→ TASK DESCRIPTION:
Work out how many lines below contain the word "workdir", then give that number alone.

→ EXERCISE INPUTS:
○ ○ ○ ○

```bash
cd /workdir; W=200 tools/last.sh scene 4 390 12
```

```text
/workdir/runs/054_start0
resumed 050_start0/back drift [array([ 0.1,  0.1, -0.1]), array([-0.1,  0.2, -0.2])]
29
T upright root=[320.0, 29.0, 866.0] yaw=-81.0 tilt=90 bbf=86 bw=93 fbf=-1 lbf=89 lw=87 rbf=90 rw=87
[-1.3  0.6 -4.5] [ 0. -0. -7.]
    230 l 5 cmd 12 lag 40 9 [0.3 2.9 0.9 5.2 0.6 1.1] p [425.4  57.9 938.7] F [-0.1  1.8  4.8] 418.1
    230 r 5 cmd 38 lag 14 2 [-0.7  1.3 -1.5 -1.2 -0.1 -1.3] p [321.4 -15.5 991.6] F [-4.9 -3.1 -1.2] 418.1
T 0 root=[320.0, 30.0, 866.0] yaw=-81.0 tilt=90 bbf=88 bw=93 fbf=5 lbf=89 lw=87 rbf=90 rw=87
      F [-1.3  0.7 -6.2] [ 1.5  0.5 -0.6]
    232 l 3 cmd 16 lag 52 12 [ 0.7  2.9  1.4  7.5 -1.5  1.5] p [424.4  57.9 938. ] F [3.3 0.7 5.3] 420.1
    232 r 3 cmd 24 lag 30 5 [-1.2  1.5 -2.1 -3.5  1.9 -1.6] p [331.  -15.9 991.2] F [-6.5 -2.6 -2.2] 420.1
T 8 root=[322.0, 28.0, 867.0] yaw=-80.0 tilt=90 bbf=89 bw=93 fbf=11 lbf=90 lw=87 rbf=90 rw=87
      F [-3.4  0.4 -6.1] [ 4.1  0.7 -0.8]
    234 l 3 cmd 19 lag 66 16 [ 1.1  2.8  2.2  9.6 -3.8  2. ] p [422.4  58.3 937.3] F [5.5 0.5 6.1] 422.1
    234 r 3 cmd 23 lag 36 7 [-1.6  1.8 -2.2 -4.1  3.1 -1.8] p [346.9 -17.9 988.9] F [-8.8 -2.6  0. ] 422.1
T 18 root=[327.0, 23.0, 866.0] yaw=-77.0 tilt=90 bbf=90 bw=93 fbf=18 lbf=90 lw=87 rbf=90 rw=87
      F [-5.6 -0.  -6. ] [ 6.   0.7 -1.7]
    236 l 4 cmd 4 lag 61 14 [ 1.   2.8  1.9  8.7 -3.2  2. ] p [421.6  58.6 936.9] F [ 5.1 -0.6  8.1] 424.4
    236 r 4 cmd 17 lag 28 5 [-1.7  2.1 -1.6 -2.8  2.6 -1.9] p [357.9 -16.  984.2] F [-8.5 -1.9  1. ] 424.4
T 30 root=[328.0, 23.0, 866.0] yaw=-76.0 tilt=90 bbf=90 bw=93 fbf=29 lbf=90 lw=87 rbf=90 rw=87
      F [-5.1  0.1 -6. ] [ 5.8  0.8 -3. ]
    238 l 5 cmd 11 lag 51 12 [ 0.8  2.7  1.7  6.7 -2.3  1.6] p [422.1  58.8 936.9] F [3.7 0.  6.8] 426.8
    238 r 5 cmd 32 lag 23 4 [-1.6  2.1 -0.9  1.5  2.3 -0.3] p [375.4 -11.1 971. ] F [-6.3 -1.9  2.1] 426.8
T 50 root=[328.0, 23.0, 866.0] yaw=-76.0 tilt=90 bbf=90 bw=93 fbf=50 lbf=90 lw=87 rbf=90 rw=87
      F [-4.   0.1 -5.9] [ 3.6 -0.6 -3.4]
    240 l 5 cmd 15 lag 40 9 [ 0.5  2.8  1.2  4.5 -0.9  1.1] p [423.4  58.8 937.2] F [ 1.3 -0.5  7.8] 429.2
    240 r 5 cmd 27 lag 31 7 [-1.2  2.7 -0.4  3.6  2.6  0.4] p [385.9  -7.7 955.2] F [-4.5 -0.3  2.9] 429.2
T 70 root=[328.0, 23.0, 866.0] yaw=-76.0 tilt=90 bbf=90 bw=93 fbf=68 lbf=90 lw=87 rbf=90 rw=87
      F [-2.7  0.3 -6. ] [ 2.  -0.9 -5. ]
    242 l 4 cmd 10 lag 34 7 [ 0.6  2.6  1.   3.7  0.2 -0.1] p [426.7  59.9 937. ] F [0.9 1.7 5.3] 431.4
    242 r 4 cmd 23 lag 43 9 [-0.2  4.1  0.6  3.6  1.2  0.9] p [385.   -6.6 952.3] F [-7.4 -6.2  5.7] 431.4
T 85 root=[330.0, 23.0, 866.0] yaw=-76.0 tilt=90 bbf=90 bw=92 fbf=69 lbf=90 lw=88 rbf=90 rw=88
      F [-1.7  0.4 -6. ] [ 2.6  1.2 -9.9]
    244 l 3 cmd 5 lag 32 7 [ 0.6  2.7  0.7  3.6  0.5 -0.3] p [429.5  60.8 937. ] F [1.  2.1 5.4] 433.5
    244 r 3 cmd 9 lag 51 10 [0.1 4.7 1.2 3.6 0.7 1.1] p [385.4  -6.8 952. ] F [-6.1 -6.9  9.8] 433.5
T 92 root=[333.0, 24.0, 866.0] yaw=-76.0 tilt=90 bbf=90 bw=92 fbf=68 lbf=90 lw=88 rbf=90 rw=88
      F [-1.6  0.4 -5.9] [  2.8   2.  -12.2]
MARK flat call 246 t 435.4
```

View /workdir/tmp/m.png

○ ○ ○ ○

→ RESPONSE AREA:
3